About Us

Meet the PI

Dr. Yingfei Wang obtained her Ph.D. degree in neuroscience at the University of Magdeburg in Germany and completed her postdoctoral training at the Johns Hopkins School of Medicine. In December 2014, Dr. Wang became an assistant professor in the Department of Pathology and Neurology at UT Southwestern.

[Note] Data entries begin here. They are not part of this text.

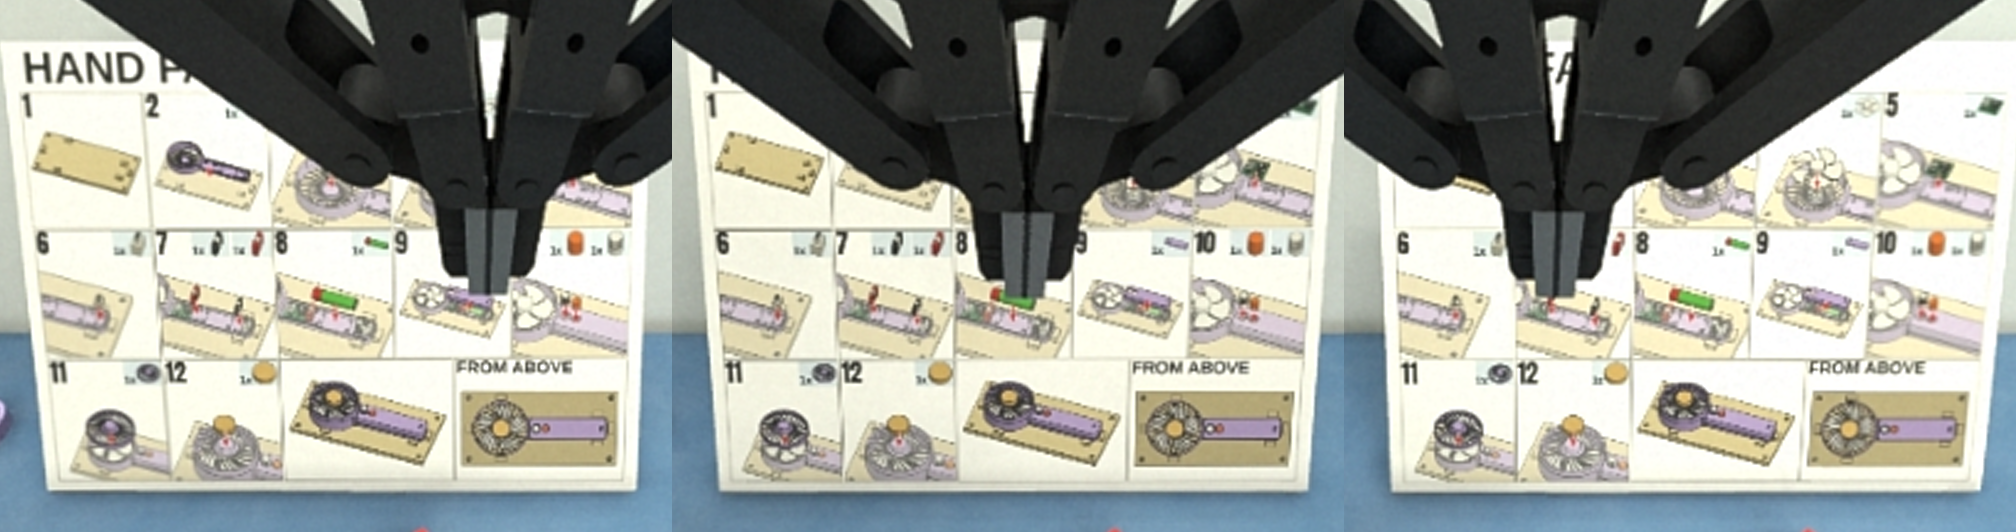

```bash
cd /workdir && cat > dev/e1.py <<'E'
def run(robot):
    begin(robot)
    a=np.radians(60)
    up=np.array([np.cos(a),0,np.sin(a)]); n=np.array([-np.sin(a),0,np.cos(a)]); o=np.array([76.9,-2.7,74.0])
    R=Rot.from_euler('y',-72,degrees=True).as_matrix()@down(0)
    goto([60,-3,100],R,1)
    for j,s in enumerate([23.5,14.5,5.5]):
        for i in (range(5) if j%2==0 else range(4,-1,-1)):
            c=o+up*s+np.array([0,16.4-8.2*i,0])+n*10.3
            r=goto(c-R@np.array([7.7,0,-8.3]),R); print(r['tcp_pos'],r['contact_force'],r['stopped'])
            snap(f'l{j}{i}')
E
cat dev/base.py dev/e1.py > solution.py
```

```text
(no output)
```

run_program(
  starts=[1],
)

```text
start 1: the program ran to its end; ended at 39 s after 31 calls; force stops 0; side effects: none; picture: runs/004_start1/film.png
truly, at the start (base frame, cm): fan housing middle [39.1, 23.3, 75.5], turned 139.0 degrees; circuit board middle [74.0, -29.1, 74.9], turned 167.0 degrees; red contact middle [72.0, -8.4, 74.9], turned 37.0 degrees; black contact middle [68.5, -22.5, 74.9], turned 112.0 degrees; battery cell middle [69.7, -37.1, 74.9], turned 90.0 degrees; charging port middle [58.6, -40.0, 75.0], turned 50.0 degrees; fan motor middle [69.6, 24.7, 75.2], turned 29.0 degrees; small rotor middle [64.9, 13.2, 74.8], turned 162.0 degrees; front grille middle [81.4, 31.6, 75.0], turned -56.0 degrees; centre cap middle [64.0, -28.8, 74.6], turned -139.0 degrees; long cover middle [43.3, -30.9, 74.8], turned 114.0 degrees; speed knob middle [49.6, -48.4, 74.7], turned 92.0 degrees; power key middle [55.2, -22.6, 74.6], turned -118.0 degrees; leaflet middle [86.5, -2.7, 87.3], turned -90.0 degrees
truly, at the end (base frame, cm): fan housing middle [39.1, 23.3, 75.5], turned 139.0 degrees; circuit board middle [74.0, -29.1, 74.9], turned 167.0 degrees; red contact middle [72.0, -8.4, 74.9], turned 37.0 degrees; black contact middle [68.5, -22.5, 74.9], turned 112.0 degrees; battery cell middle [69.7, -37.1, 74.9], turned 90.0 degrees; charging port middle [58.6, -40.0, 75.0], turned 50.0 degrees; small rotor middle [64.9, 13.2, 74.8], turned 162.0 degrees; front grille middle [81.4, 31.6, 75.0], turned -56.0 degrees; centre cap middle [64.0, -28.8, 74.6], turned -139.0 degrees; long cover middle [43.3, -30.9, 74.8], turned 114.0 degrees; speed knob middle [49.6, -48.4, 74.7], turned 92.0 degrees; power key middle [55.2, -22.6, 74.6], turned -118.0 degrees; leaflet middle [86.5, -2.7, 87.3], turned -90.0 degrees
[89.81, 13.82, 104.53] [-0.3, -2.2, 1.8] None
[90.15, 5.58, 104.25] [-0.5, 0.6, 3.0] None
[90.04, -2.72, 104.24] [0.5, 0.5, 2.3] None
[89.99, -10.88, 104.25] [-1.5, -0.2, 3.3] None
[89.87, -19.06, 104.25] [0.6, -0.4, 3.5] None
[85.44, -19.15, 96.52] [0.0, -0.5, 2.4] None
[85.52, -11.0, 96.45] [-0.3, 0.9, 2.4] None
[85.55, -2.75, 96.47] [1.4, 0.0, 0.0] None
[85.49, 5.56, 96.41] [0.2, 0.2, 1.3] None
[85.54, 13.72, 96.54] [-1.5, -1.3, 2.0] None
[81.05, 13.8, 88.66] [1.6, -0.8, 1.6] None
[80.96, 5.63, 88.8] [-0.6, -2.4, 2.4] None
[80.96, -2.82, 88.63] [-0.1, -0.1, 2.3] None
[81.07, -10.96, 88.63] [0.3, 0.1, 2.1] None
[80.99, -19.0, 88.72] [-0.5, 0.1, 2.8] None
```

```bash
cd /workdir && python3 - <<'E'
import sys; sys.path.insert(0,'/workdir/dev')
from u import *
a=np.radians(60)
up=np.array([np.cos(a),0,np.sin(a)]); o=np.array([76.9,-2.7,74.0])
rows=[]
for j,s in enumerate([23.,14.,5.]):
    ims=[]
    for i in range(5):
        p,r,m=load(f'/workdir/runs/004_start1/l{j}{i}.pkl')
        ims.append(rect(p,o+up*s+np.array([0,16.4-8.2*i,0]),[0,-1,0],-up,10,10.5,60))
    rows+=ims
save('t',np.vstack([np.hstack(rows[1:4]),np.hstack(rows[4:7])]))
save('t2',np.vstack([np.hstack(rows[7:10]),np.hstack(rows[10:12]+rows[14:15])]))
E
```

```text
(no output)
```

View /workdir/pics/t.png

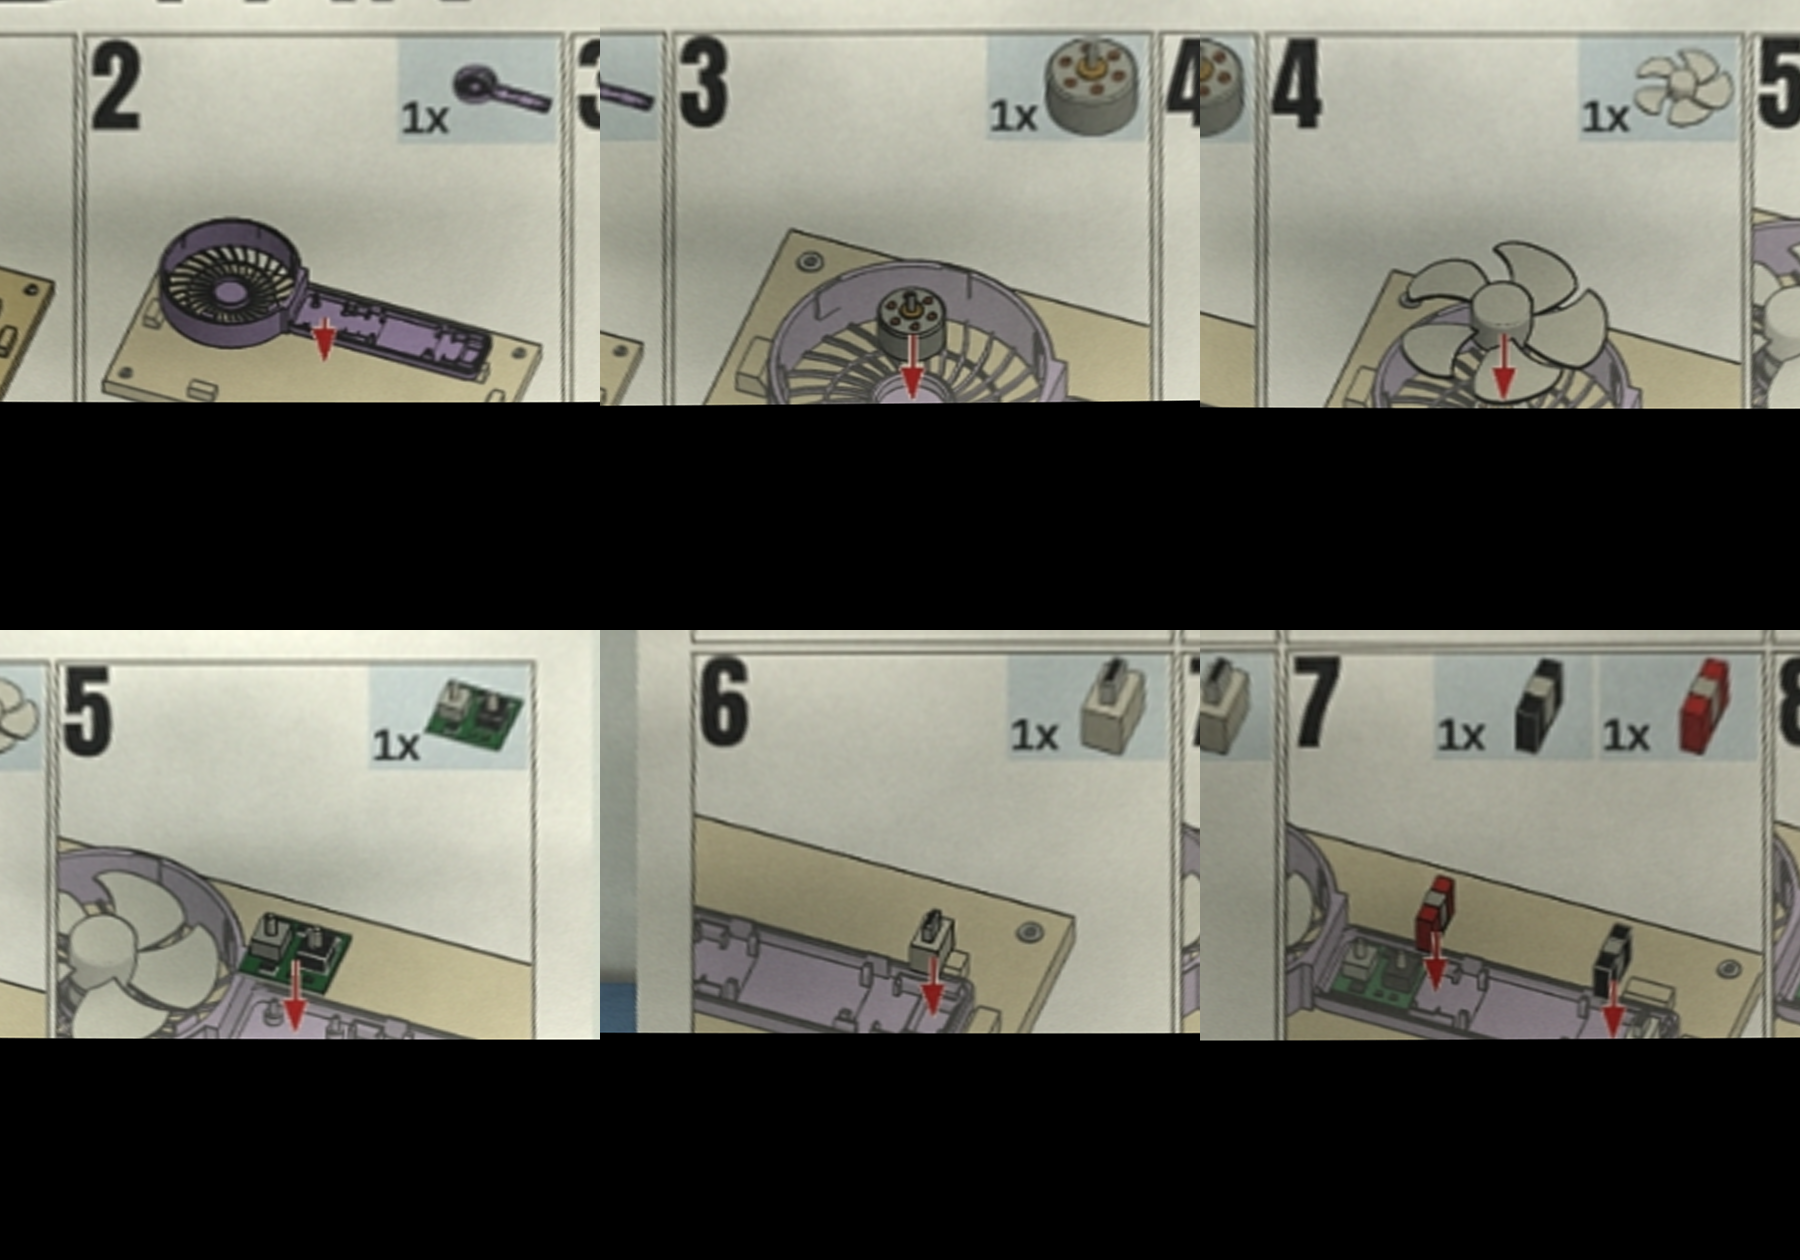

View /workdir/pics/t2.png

Dr. Wang studies the molecular, cellular and metabolic mechanisms of a new type of cell death named PARthanatos (PARP-1-dependent cell death) using in vitro and in vivo models of neurological diseases and cancers. Poly(ADP-ribose) polymerase 1 (PARP-1) is a nuclear enzyme in response to DNA damage/oxidative stress and plays an important role in cell death through a caspase-independent manner in neurodegeneration, ischemia-reperfusion injury, glutamate excitotoxicity and various inflammatory responses, as well as other non-neurological diseases like alkylating agent-induced cancer cell death. PARP-1 is a central player of PARthanatos and apoptosis-inducing factor (AIF) is the key mediator of PARthantos. We recently identified macrophage migration inhibitory factor (MIF) as a novel PARP-1 activity associated nuclease (PAAN) (Wang Y et al., Nature Communications, 2021) and the executor of PARthanatic cell death (Wang Y., et al. Science, 2016). We also identified a novel AIF3 splicing isoform, which is induced under pathological conditions and triggers mitochondrial dysfunction and neurodegeneration (Liu S., et al. Molecular Neurodegeneration, 2021). Our studies have made significant contributions in understanding PARthanatos in ischemic brain injury and neurodegenerative diseases. Currently, our lab is using a combination of tools, including epigenetics, bioinformatics, proteomics and mouse genetics, to understand the cell signaling and regulation of PARP-1 dependent DNA damage and cell death in neurological diseases as well as human cancers. Our research topics include 1) AIF3-mediated mitochondrial dysfunction and neurodegeneration; 2) PARP1-3 biological functions in brain and their role in PARthanatos under ischemia/hypoxia; 3) HIF biological functions in regulating PARthanatos in brain and cancers; 4) PARP/AIF-mediated metabolic dysregulation in PARthanatos cell death; 5) DNA damage- and oxidative stress-induced PARthanatic cell death in neurons and cancer cells. Our overall goals are to identify novel therapeutic targets and translate the knowledge to prevent/delay neuron loss but enhance cancer cell death.